What did the Federal Reserve say?

  • US Federal Reserve maintained that they would continue with an accommodative monetary policy and bond buying programme to support the economy, generate employment and achieve inflation of around 2%.
  • At the same time, they discussed the rate hike and an eventual reduction, or tapering, of the central bank’s bond buying programme. This was a deviation from its March announcement. 
    • In March 2021, the Fed signalled that they would hold the rates near zero through 2023.
  • Some members were also in favour of raising rates at least once in 2022. 
  • The Federal Reserve noted that the progress on vaccinations has reduced the spread of Covid-19 in USA and with strong policy support the fundamentals of the economy has strengthened necessitating rate hike.

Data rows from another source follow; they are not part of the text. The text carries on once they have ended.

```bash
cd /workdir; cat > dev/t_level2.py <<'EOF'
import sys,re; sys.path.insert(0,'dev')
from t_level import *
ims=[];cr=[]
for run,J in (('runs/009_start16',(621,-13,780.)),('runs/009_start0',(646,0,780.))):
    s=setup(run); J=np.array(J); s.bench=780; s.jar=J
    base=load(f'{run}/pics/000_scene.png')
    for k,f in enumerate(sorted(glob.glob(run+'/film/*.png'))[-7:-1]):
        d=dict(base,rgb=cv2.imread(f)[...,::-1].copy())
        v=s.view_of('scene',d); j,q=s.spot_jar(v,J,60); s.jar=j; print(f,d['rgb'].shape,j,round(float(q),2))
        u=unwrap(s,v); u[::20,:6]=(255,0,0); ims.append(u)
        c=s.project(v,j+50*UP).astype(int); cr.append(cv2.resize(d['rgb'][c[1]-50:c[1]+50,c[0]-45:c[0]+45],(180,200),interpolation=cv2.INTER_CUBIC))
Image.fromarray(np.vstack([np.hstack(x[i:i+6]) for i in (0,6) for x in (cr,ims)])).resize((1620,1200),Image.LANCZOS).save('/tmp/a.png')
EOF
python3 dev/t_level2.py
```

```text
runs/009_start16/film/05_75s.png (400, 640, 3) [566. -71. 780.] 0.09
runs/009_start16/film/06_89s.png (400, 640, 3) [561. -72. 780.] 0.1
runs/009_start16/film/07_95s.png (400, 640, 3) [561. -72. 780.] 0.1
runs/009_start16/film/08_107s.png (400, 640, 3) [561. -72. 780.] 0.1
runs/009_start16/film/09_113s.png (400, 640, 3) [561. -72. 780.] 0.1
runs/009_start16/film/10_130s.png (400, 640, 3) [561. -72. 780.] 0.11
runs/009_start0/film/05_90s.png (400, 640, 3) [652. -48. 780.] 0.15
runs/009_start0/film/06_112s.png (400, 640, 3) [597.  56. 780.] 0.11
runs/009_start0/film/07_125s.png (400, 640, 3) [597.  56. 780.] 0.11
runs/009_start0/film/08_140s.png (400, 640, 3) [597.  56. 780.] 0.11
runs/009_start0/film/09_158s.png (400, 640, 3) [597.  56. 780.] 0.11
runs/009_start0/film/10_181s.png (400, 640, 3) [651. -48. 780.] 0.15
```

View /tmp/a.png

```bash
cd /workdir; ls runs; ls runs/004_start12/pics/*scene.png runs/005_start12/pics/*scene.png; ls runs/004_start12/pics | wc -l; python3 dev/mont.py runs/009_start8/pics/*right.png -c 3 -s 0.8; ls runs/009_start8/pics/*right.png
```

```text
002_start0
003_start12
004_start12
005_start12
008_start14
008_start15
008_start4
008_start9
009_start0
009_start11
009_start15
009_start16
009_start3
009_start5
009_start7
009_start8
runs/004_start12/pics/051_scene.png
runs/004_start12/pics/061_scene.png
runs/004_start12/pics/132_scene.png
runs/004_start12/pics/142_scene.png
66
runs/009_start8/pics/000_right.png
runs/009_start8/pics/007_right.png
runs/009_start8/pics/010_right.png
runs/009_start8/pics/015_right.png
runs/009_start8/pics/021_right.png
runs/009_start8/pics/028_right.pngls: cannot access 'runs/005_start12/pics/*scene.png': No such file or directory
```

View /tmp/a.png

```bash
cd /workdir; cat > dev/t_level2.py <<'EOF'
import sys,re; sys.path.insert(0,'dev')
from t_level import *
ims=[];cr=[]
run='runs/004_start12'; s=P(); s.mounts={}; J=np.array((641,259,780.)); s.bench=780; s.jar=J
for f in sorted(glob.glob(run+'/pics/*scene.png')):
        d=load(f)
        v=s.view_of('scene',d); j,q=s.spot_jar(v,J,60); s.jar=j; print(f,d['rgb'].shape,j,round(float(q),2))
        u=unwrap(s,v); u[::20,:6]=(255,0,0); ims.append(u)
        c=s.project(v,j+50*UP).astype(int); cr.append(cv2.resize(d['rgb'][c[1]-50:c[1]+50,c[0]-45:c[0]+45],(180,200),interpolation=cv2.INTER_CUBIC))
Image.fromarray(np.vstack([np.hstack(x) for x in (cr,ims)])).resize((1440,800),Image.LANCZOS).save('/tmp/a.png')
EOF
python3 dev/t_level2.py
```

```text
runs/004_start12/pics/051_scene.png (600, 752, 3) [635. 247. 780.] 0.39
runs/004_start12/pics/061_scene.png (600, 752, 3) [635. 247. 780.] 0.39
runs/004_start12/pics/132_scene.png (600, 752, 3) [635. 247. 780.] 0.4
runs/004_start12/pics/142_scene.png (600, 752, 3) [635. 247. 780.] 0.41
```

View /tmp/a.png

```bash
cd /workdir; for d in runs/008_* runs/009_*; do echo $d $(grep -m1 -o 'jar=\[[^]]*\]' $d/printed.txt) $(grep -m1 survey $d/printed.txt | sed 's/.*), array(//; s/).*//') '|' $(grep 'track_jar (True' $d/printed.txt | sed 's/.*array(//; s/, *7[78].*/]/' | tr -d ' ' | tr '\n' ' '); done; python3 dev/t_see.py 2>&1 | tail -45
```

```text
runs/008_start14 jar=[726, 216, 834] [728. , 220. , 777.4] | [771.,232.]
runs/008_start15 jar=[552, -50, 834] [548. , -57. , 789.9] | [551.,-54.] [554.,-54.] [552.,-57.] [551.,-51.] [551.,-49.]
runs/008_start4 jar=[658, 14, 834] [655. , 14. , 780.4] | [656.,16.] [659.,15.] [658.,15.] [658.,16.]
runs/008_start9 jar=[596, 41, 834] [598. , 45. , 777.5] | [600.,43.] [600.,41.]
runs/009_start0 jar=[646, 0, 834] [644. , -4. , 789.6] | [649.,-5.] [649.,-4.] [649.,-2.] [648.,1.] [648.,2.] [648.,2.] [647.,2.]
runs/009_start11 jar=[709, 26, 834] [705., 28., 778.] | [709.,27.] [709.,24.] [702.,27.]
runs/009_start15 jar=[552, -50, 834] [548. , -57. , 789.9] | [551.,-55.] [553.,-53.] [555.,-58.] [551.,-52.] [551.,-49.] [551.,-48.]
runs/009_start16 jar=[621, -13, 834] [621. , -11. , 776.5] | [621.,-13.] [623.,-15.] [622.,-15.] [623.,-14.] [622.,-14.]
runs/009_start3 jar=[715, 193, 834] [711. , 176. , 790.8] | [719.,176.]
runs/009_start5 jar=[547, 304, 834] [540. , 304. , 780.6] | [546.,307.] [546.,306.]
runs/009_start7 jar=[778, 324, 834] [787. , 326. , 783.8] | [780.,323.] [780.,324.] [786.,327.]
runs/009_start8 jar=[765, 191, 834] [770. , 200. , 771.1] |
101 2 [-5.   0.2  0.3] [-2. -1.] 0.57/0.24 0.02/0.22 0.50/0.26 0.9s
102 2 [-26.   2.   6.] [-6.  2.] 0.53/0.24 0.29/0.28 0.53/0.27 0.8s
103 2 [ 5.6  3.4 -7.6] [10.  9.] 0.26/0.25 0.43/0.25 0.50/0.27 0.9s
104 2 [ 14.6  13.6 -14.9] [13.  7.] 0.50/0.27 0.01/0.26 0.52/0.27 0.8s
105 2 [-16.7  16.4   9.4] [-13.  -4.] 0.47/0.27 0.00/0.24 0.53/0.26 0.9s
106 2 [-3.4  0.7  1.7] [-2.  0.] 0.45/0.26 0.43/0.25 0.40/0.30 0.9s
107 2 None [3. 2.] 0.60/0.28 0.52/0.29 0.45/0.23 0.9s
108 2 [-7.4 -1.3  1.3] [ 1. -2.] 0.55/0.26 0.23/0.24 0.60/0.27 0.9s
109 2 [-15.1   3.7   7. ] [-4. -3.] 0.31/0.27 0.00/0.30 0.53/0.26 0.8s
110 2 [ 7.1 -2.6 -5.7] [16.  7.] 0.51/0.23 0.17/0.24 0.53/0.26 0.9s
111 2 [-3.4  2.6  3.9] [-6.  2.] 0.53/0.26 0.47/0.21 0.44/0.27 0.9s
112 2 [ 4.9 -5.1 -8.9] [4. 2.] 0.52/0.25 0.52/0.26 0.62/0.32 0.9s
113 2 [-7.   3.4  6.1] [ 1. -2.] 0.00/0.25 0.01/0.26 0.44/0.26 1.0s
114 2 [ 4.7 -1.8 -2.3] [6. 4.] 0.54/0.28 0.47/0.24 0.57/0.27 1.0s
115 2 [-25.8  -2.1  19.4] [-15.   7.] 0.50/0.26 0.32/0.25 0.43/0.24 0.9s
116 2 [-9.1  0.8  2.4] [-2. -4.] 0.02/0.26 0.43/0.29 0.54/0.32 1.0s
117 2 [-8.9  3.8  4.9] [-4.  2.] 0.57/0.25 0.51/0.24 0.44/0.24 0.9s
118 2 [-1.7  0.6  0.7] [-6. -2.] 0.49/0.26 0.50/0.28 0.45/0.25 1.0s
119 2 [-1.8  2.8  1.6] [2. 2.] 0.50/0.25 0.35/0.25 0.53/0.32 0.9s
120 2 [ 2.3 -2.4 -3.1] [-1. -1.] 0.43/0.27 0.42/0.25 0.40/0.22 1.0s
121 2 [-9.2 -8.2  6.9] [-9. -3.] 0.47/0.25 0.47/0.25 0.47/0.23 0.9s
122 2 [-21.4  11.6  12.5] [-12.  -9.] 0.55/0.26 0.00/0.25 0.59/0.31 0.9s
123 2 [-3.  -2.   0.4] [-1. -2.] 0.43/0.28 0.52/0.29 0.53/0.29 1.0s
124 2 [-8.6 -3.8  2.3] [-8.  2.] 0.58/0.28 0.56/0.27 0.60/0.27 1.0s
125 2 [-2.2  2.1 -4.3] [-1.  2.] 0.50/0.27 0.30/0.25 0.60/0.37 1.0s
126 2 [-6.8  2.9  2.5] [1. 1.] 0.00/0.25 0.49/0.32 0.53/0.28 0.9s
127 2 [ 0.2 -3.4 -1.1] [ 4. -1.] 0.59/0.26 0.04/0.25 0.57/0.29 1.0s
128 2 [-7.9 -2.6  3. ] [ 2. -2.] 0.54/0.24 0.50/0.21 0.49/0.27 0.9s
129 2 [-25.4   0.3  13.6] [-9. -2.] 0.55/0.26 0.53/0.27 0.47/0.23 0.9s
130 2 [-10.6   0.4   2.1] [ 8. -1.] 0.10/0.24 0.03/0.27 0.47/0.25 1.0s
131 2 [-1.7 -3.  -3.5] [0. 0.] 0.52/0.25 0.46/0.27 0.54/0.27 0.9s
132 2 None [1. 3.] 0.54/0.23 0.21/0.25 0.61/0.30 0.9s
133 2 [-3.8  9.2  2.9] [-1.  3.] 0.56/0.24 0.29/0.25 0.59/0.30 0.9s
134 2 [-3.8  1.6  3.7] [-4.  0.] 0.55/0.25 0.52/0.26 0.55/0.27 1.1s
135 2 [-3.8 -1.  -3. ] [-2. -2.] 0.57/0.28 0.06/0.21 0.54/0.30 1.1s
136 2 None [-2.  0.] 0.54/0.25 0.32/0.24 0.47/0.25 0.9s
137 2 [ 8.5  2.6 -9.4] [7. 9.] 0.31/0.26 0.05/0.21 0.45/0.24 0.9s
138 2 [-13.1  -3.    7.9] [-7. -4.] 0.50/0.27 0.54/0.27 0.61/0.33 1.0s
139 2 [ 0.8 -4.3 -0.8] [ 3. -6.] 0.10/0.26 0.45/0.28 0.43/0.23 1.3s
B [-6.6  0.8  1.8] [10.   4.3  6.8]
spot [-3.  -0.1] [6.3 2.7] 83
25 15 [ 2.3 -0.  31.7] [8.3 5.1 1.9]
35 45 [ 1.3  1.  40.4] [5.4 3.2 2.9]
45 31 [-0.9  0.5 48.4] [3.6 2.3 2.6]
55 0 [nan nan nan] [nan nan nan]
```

How did the markets react?

  • A hike in interest rates in the US has a bearing on the debt and equity markets, not just in the US but also in emerging economies.
    • India had witnessed record foreign portfolio investments (FPI) over the last one year due to easy monetary policy of US Federal Reserve. Investors could get easy loans & pump it into emerging markets for quick returns.
  • After the Fed’s signalling, the Dow Jones Industrial fell 265 points and the treasury yield rose from 1.498% to 1.569%. 
  • In India, the benchmark Sensex fell 461 points or 0.87% and the rupee lost 75 paisa or 1% against the dollar.

What could be the impact of an early hike in interest rates?

  • News of a hike in interest rate in the US leads not only to an outflow of funds from equities into US treasury bonds, but also to an outflow of funds from emerging economies to the US.
  • The rupee is also expected to come under pressure as the dollar strengthens.
  • After June witnessed FPI inflows of Rs 14,500 crore into Indian capital markets, it remains to be seen if there is a slowdown in the pace of inflow over the coming weeks and months

What are domestic concerns for India?

  • Wholesale inflation has been rising for five months, and is expected to rise further as the impact of high crude prices and surging commodity prices feed in due to weakened rupee.
  • In India, an ebbing of the second wave of the pandemic and increasing vaccination numbers have led to expectations of a recovery in demand, and higher raw material prices. This would cause retail inflation to rise as well.
  • Both wholesale & retain inflation puts the RBI on a tightrope walk in balancing the growth-inflation dynamics.
  • Meanwhile, as there is no further scope for a rate cut by RBI, all eyes are on the government for fiscal policy action to spur growth.